On a single line: They use folders. Going into more detail, when you start typing "How do I" then you get inside the folder "H" that is proceeded by a sub folder "o" then a sub folder "w" and so on. Spaces and special symbols like "-" or "." don't count here. On each of these folders you find pointers (or links if you prefer to keep the file system analogy) that are literally millions per folder and get be repeated over and over again across as many folders as needed. On the attributes for each pointer is where the ranking is kept. Since they are all pointers to a unique resource, the ranking of this resource is therefore noted across the whole system and this is reflected on the sorting of all these pointers (links) on each folder where they are present. I know it is hard to think on a file system that would keep such a high number of files, it really is something simple nowadays to achieve even on your desktop. Just google for Hadoop and try it out on your machine if you wish. These pointers don't appear magically, they are created by analysis of previous queries and which clicks users selected before with some more gimmick to prevent spamdexing where possible. Night and day you see crawlers, bots and miners correlating data and deciding which links should be created and where. Very seldom will a user query require the use of a relational database (like the sorts of MySQL), the standard policy is to say that exist no results (indexed yet) and then point the user to some alternative results computed by a natural language interpreter that attempts to convey a similar/alternative option. I hope this helps. Don't ask where this info comes from, it would take some time, several academical papers and plenty of beer to understand the beauty of all this.
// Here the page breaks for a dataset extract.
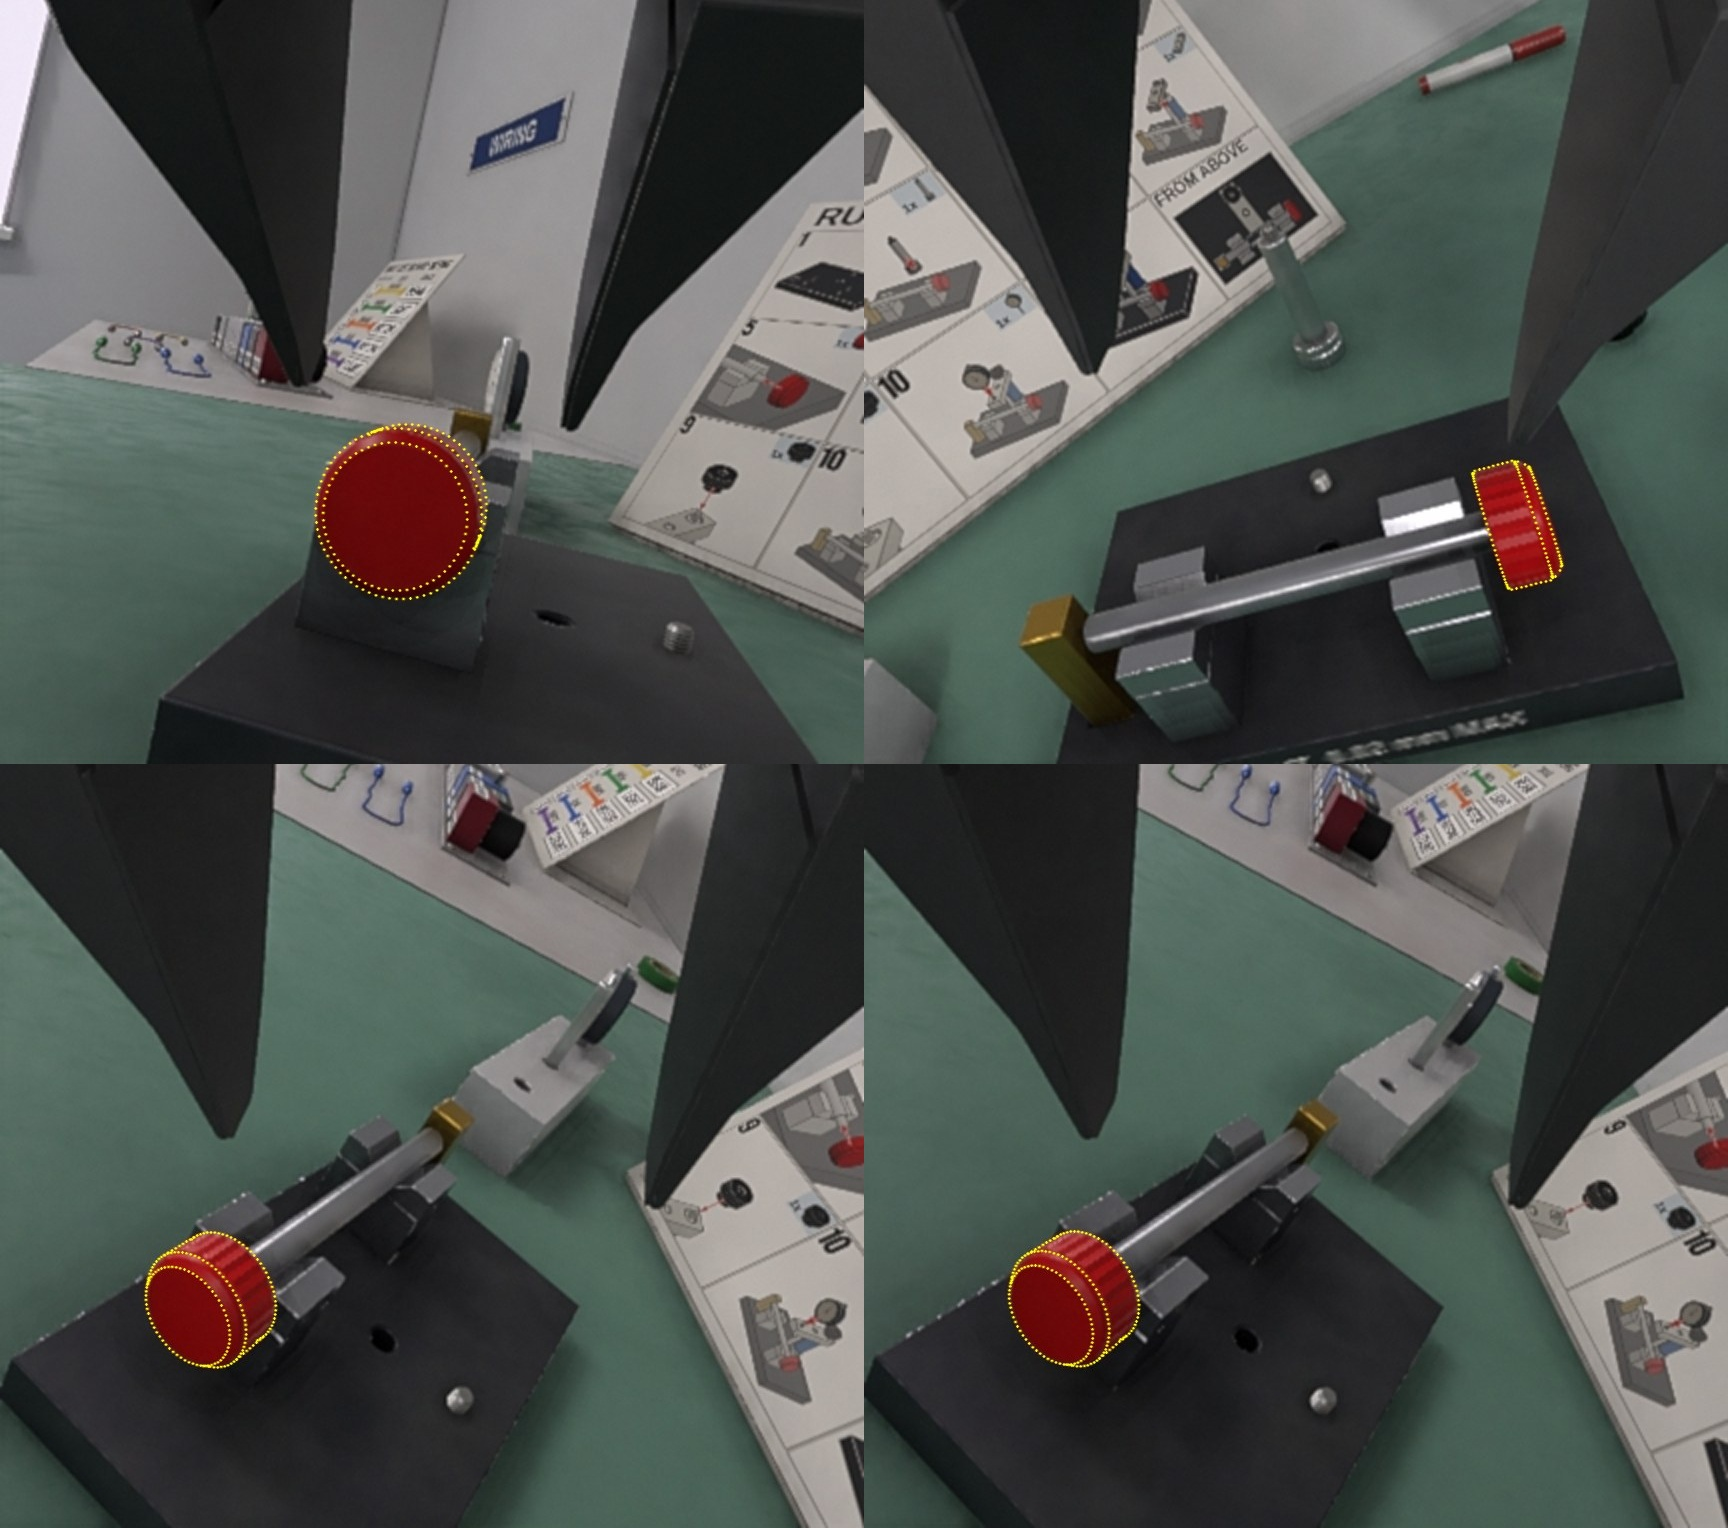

I think you're the first person I've seen that has a legit, intelligent answer to the "How Google Works" question, well done.
Google purely work on content part, what ever content you put that google taken into consideration when someone search related.
Nuno, that was actually a great insight. I've only ever looked at Google's algorithm from the ranking point of view, but I've never even bothered to ask "how does it work" on that level. Very interesting. As far as the question goes, is that what you were looking for, or were you looking for a more "optimization" and "how to get ranked" answer?
Nuno, you have made this question clear and meaningful, like most of us, I have never think about it deeply, it is a shame. It's important we should try to know more if we want to win, you set a good example for us.
I agree! I have done research as well. Google is like Windows Explorer in terms of search querying. The algorithms are just priority functions.